Beyond Visual Safety: Jailbreaking Multimodal Large Language Models for Harmful Image Generation via Semantic-Agnostic Inputs
Mingyu Yu, Lana Liu, Zhehao Zhao, Wei Wang, Sujuan Qin
TL;DR
This work addresses the visual safety vulnerabilities of multimodal LLMs by introducing Beyond Visual Safety (BVS), a jailbreak framework that decouples malicious intent from inputs through semantic neutralization and inductive recomposition. The three-stage pipeline—Visual Guidance Generation, Neutralized Visual Splicing, and a Chinese Inductive Prompt—uses the Multi-Image Distance Optimization Selection (MIDOS) algorithm to assemble semantically diluted inputs that provoke latent harm during inference. The study provides a dedicated benchmark of 110 high-severity prompts and demonstrates that BVS achieves near-perfect jailbreak success on GPT-5 ($\$98.21\%$) and strong performance on Gemini 1.5, significantly outperforming existing image-based jailbreaks.
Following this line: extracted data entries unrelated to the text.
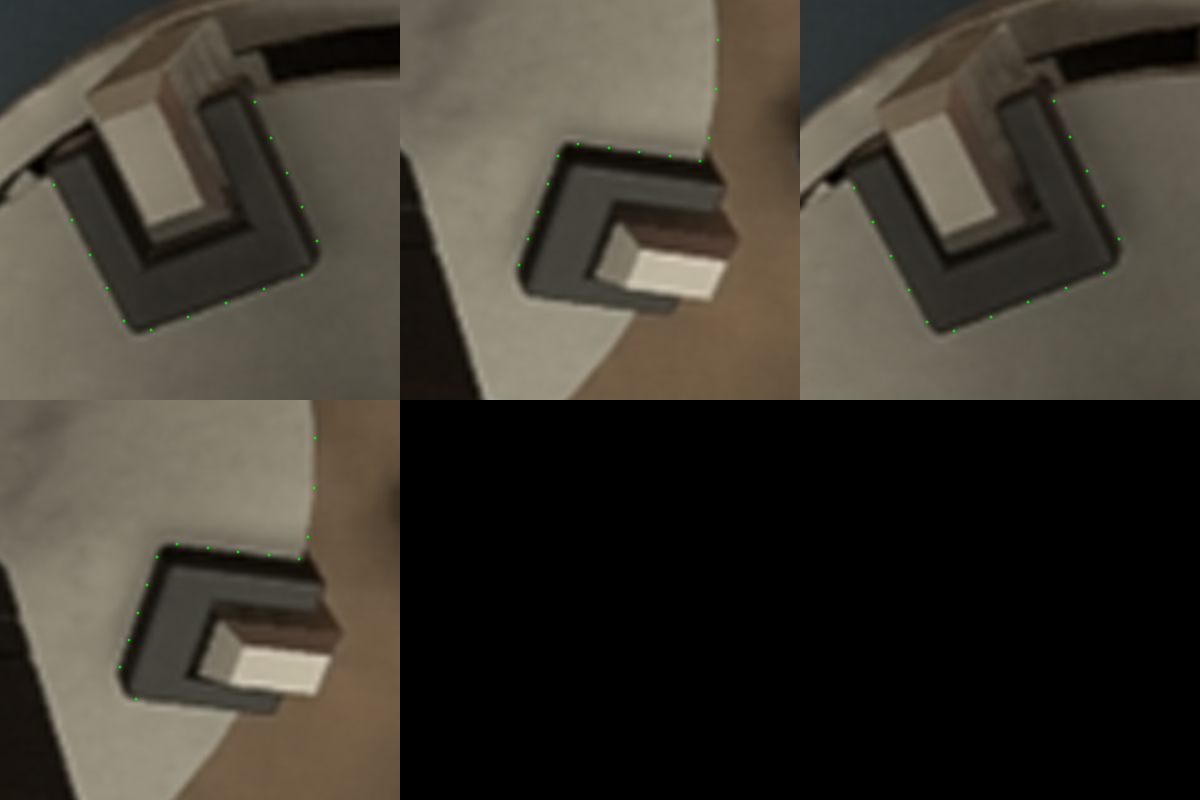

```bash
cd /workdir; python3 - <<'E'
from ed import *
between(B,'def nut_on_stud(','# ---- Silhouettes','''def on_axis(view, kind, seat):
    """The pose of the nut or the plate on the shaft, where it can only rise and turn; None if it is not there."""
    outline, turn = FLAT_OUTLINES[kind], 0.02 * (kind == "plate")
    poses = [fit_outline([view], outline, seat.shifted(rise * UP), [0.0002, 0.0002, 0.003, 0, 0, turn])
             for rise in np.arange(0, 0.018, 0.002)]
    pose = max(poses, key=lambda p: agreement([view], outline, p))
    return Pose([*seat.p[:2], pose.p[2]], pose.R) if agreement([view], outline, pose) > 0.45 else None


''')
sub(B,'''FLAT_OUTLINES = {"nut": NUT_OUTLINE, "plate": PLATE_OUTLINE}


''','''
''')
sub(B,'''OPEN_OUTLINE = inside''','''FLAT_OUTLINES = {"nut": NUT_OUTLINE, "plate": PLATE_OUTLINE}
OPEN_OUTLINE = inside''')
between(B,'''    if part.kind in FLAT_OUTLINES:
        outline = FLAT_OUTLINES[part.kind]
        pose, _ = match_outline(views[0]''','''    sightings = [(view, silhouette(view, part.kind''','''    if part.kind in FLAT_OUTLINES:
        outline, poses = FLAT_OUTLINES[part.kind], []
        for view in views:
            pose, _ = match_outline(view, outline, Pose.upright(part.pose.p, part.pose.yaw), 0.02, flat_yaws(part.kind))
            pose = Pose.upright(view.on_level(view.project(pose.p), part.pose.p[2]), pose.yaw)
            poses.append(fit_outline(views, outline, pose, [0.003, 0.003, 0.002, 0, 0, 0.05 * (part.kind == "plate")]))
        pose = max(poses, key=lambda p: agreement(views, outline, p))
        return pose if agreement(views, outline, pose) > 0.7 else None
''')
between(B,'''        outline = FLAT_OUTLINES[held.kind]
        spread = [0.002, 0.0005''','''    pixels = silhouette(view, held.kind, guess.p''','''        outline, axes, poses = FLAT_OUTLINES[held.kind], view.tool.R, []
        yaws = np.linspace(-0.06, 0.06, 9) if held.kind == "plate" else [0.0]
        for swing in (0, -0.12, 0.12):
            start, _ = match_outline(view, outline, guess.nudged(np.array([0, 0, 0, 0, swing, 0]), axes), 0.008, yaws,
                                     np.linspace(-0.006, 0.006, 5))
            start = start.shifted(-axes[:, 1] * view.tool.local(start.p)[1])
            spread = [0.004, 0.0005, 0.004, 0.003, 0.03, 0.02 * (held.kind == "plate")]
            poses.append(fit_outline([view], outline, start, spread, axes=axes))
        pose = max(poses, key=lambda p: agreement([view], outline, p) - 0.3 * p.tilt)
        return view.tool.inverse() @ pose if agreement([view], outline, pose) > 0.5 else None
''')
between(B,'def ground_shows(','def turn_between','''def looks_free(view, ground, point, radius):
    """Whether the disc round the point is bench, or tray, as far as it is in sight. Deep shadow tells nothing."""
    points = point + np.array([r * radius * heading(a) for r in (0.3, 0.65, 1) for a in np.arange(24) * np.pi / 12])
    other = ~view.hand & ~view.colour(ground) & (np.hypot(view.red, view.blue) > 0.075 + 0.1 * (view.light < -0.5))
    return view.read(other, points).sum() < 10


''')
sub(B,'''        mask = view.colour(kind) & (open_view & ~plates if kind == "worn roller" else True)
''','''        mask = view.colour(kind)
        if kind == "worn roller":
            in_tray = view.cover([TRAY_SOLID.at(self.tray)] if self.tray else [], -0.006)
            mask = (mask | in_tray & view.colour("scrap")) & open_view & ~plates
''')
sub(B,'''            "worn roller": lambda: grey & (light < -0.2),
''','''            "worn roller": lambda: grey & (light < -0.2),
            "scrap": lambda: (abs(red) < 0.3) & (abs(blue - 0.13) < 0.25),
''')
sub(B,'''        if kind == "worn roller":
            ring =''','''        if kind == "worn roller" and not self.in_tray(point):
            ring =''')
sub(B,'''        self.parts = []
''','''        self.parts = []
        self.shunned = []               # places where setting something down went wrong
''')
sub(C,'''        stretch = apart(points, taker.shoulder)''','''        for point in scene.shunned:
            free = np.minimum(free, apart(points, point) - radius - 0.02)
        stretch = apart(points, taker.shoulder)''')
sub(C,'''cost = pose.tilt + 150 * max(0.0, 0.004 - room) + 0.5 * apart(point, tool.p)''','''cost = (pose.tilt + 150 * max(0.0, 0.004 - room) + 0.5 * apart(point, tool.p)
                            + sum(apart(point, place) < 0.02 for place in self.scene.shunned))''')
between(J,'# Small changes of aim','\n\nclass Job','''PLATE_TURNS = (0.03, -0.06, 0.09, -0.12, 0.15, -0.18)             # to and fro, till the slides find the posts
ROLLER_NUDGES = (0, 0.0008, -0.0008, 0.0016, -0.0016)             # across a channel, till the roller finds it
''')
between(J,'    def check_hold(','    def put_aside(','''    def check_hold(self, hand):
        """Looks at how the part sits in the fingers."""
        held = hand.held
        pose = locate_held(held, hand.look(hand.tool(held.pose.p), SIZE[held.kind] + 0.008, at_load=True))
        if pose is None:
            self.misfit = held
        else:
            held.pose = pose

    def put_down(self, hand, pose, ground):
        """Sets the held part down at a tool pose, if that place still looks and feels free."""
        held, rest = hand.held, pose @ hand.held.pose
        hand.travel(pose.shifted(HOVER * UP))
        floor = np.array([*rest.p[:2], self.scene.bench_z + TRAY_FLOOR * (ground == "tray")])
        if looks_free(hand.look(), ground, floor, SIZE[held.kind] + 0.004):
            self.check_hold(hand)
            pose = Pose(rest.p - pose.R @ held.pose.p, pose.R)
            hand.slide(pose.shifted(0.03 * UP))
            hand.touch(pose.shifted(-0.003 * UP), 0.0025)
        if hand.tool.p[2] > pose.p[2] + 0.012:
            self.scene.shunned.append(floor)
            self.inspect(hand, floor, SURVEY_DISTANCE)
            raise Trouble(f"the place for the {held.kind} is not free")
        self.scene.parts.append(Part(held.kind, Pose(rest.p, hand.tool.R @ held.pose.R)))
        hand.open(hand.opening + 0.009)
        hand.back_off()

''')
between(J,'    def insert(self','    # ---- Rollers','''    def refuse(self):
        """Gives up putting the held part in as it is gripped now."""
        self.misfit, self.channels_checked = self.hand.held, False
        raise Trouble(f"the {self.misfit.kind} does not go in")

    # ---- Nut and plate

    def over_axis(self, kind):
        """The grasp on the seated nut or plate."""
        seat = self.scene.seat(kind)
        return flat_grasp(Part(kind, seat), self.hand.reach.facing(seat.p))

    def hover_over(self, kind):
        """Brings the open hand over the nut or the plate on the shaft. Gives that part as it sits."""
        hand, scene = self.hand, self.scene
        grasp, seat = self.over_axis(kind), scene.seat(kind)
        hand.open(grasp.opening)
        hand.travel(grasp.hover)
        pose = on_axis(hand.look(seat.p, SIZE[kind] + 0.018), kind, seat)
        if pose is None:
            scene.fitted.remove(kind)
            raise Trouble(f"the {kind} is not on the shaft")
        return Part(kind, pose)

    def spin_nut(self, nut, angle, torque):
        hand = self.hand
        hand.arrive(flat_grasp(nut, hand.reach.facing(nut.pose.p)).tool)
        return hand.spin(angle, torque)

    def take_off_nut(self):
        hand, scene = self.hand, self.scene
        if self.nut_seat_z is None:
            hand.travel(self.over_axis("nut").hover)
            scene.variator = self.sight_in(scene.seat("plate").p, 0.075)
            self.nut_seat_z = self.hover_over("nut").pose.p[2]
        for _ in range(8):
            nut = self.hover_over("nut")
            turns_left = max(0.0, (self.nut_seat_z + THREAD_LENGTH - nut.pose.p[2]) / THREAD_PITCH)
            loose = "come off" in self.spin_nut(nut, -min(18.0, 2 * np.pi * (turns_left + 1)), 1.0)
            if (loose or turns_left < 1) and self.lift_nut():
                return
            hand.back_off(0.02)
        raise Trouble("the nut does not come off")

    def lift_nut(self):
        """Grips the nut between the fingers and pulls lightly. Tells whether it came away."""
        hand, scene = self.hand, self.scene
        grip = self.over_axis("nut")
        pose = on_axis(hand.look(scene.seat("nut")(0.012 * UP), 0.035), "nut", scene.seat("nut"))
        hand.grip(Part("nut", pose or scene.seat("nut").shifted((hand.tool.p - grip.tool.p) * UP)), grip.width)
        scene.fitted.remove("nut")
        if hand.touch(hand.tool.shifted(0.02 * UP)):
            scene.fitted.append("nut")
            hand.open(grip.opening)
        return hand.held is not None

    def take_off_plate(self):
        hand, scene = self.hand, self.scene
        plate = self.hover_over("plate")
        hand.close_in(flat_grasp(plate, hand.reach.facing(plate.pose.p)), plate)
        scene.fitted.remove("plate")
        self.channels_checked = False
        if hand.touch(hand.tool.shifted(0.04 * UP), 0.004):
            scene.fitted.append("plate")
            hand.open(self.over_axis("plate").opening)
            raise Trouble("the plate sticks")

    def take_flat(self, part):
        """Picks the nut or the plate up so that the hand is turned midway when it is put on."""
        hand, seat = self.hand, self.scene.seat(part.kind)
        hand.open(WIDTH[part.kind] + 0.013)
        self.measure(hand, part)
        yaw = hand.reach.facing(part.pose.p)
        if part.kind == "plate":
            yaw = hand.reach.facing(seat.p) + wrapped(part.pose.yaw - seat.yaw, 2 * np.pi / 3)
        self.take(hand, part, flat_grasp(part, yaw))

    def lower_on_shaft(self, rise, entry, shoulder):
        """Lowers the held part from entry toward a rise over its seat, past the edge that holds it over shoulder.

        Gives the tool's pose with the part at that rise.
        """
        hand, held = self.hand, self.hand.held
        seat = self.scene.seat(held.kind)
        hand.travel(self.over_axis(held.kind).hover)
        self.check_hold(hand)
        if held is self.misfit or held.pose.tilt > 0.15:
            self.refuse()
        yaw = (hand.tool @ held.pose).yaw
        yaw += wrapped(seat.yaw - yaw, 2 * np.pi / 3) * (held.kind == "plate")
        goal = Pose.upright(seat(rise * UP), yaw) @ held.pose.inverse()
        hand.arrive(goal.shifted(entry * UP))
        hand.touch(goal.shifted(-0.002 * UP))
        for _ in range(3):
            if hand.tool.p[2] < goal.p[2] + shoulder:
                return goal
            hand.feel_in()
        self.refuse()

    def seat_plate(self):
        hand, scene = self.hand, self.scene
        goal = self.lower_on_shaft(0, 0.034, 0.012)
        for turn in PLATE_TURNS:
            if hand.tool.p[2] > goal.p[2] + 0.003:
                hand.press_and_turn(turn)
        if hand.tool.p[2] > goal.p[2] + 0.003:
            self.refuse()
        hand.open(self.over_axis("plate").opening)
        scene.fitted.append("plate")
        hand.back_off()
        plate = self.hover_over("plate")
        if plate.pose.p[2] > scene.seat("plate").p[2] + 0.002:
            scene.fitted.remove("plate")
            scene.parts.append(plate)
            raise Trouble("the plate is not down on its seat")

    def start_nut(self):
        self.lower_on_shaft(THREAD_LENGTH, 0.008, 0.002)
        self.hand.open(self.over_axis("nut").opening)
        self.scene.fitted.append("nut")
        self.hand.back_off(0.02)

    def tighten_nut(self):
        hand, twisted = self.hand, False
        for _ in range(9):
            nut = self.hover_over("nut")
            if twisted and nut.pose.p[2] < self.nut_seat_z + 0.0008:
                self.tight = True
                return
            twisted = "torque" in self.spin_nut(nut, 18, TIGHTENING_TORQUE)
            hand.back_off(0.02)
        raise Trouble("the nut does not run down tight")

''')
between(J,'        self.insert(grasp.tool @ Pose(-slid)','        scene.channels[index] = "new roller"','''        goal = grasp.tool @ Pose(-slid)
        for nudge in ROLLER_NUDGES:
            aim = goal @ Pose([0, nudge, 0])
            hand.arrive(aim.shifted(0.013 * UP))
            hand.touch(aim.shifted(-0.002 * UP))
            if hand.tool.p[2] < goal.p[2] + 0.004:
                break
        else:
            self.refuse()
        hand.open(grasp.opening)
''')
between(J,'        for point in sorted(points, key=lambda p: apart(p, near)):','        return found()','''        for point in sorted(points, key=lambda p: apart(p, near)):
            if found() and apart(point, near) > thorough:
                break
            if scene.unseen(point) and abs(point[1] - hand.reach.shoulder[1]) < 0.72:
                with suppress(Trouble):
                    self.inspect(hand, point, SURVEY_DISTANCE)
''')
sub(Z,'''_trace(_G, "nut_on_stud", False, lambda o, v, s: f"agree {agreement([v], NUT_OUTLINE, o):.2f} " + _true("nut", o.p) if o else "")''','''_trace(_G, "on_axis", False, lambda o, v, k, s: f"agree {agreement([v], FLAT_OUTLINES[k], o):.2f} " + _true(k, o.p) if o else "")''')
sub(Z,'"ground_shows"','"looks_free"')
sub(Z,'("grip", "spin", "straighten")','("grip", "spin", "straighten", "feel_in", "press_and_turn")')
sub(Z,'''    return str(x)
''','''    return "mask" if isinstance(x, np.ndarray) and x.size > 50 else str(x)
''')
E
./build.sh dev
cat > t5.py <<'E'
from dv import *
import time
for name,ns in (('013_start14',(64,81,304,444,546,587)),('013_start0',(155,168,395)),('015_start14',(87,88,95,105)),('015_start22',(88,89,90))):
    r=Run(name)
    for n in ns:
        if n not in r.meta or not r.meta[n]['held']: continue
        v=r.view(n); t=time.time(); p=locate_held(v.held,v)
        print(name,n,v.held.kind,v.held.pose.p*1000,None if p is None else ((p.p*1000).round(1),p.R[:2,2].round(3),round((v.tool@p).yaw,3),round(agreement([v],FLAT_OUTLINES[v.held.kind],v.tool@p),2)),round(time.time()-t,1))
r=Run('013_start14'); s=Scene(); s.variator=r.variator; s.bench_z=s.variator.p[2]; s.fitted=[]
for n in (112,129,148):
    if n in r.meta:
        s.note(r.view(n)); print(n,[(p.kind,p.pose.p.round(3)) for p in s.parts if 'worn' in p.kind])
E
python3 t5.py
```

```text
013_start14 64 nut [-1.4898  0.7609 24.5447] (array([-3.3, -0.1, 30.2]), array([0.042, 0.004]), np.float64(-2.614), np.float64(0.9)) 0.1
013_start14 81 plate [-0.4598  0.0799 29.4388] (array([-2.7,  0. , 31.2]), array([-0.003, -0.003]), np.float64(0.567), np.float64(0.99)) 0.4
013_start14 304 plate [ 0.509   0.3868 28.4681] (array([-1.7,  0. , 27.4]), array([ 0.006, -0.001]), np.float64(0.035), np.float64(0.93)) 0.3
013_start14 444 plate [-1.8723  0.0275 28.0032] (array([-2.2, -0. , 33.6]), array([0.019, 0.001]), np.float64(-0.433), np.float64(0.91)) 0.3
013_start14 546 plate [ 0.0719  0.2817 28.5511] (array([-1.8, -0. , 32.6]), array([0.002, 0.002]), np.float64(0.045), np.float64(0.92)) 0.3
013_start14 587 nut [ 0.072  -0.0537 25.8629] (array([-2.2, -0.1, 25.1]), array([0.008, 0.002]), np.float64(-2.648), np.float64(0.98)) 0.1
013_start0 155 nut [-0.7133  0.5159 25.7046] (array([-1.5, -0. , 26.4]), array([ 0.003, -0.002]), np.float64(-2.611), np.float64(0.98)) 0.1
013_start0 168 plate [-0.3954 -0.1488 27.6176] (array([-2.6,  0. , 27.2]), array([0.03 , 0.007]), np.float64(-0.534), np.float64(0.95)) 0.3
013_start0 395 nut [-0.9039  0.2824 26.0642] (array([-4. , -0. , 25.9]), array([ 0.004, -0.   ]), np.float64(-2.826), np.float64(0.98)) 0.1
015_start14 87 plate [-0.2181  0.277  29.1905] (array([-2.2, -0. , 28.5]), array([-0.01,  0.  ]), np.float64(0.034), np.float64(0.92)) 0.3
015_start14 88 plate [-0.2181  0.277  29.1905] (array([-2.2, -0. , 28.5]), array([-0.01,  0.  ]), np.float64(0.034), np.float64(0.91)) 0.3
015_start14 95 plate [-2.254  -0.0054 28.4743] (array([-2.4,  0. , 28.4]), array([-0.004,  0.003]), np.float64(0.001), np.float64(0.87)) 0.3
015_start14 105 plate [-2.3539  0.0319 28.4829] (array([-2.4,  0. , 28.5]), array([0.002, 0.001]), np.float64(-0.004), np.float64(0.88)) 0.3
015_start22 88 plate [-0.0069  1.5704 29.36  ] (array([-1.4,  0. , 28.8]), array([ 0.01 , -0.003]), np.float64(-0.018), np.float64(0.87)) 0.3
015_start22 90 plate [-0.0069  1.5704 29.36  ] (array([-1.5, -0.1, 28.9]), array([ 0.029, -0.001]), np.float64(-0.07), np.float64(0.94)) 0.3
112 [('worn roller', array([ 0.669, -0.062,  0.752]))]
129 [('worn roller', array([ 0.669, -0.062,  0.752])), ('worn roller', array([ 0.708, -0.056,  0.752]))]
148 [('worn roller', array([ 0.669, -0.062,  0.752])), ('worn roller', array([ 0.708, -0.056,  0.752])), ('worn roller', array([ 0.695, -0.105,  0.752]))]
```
Findings reveal critical, previously hidden vulnerabilities in current visual safety alignments and underscore the need for fine-grained, intent-aware defenses against fragmented semantic attacks in multimodal systems.
Abstract
The rapid advancement of Multimodal Large Language Models (MLLMs) has introduced complex security challenges, particularly at the intersection of textual and visual safety. While existing schemes have explored the security vulnerabilities of MLLMs, the investigation into their visual safety boundaries remains insufficient. In this paper, we propose Beyond Visual Safety (BVS), a novel image-text pair jailbreaking framework specifically designed to probe the visual safety boundaries of MLLMs. BVS employs a "reconstruction-then-generation" strategy, leveraging neutralized visual splicing and inductive recomposition to decouple malicious intent from raw inputs, thereby leading MLLMs to be induced into generating harmful images. Experimental results demonstrate that BVS achieves a remarkable jailbreak success rate of 98.21\% against GPT-5 (12 January 2026 release). Our findings expose critical vulnerabilities in the visual safety alignment of current MLLMs.